So a couple of years ago, I felt that something was missing from Treyarch’s Call of Duty: Black Ops IIII. It got the multiplayer components right; and obviously WarZone was a big hit. But without that single player component to keep things balanced, it just didn’t feel complete to me. Sure, people had fun with it, but it didn’t really feel like the “4” it was being labeled as.
But here we are, two years later, with Black Ops: Cold War, which really does feel like the “4” of the series. There’s a lot to uncover here, including a single player campaign that takes place in the 80s; a Zombies mode from the guys that got it started all the way back with World at War; and, of course, multiplayer. It doesn’t quite nail all the bases completely as it hopes, but there’s more than enough here to keep fans content – especially if you loved the first chapters of the Black Ops saga.
A Single Player Mode That Shows Evolution
Treyarch pulls off a nice trick with the Cold War single player campaign. It introduces familiar characters back into the fold, including series mainstay Frank Woods, and throws them into a plotline straight out of the 80s. Even Ronald Reagan is here, and, well, not that badly represented considering what it could have been.
What’s neat is how the story can veer off based on your decisions. Do you let this guy live or throw him off the roof? Do you risk reputation taking on a mission, or go a different route?

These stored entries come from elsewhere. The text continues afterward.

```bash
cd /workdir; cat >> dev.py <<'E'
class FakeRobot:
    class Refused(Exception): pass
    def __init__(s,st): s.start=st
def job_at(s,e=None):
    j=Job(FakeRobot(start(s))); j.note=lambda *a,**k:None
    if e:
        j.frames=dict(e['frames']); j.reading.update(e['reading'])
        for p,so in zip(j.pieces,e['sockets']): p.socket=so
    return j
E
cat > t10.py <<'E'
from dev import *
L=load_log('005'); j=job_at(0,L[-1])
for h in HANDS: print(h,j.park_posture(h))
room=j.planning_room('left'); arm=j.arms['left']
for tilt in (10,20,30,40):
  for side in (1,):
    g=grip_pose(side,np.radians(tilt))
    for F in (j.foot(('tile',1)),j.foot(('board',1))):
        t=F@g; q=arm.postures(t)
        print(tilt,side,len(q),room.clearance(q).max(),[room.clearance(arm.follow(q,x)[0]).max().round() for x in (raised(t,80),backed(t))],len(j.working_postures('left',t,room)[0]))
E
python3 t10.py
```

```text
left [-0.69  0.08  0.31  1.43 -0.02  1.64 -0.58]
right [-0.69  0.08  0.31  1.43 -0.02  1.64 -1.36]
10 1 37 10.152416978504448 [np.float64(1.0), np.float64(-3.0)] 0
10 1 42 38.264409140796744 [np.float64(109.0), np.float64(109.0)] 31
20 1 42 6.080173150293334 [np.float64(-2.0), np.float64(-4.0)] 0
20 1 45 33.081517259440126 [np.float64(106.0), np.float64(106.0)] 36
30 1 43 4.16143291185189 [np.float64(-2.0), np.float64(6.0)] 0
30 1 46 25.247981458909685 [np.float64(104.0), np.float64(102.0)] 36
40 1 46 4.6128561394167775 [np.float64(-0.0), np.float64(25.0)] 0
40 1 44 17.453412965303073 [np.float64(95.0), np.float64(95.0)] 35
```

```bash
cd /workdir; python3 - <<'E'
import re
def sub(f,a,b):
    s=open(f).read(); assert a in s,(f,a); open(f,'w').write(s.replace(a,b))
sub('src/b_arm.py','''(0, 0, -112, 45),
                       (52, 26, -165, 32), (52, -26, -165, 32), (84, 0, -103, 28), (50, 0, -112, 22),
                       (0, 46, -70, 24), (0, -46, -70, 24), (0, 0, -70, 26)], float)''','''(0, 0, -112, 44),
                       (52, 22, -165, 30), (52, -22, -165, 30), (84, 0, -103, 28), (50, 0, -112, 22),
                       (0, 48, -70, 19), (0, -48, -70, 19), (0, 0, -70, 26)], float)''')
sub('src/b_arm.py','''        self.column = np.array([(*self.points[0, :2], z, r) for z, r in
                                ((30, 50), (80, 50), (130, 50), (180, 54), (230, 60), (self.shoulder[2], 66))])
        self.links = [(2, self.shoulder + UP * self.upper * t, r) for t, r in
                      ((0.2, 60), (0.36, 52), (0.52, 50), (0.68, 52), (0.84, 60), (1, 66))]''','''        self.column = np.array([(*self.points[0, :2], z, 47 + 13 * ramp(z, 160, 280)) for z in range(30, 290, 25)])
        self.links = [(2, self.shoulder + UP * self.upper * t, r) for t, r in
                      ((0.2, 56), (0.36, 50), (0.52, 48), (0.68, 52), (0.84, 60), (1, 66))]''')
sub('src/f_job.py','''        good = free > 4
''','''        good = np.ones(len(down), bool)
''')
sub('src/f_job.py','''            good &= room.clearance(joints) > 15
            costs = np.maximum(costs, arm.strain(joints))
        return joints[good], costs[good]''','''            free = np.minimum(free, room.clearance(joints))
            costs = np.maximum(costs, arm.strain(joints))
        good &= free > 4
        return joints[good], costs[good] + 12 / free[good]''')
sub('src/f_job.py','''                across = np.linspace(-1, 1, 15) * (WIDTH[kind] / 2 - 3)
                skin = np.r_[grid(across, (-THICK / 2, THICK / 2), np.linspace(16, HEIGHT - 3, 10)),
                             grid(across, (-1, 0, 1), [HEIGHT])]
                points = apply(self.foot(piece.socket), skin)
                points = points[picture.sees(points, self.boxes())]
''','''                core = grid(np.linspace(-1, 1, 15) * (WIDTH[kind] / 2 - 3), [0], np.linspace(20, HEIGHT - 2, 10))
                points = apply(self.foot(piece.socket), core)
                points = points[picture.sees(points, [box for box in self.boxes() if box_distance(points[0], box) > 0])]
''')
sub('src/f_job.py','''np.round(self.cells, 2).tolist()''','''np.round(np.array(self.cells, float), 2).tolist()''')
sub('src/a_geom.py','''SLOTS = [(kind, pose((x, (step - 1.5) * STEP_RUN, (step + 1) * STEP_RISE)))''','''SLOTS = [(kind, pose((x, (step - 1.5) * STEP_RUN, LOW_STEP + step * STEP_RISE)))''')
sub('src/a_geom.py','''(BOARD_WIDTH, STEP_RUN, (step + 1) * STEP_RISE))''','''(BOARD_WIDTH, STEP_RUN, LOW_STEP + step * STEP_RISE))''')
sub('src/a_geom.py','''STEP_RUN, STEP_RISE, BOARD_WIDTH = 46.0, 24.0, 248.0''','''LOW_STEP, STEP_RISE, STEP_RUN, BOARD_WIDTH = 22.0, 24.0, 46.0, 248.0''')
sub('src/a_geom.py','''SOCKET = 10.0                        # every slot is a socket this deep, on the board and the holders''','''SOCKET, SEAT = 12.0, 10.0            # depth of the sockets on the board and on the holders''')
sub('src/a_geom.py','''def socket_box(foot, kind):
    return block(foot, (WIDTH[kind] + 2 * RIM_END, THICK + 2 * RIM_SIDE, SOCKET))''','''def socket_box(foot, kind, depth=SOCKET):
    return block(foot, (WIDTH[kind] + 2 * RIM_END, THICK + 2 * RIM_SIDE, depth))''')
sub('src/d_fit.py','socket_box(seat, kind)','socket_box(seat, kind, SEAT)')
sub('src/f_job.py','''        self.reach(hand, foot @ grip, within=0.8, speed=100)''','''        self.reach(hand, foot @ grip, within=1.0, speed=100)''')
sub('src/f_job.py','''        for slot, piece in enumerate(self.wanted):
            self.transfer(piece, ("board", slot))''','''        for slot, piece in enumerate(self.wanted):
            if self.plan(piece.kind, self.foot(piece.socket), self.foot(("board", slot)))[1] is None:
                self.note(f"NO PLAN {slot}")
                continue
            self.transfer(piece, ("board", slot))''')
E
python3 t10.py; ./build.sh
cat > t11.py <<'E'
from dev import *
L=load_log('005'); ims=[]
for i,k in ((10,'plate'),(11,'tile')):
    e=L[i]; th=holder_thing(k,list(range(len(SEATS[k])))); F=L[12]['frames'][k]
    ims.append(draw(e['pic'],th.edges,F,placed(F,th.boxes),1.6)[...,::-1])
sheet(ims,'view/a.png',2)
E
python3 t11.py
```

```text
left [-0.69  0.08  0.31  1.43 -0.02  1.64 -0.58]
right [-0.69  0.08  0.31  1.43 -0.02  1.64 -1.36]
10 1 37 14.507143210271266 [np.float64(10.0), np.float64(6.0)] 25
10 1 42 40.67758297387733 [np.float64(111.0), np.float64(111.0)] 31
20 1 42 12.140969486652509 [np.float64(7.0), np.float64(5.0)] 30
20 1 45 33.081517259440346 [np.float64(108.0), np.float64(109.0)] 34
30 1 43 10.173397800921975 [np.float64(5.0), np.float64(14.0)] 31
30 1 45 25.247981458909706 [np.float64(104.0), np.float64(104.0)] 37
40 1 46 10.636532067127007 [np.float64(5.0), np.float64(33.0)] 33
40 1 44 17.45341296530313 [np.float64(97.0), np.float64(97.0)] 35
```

While the choices aren’t exactly earth-shattering in terms of the direction you go, they add tremendous replayability to a game that usually doesn’t provide huge story choices. And you actually find some cool missions along the way, challenging you at every turn – particularly on higher difficulty settings.
What’s more, it’s incredibly polished. On the Xbox Series X, the game screams at a beautiful 60 frames per second (maybe even 120, I didn’t count), with lots of amazing lighting and good character detail. Some of the locations are fantastic too, and really set the tone for an adventure set in the past. This could be Treyarch’s most accomplished CoD to date – and that’s saying something considering how amazing they did on Black Ops II. Isn’t that game due for a next-gen remaster…?
The Zombies Are Back
With a new Call of Duty game comes a new Zombies mode, with a fun little storyline and neat little extras, like Dead Ops Arcade, which has become a staple for this series over the years. It’s not incredibly innovative; but when it comes to mowing down dead soldiers alongside your friends, it’s a complete blast.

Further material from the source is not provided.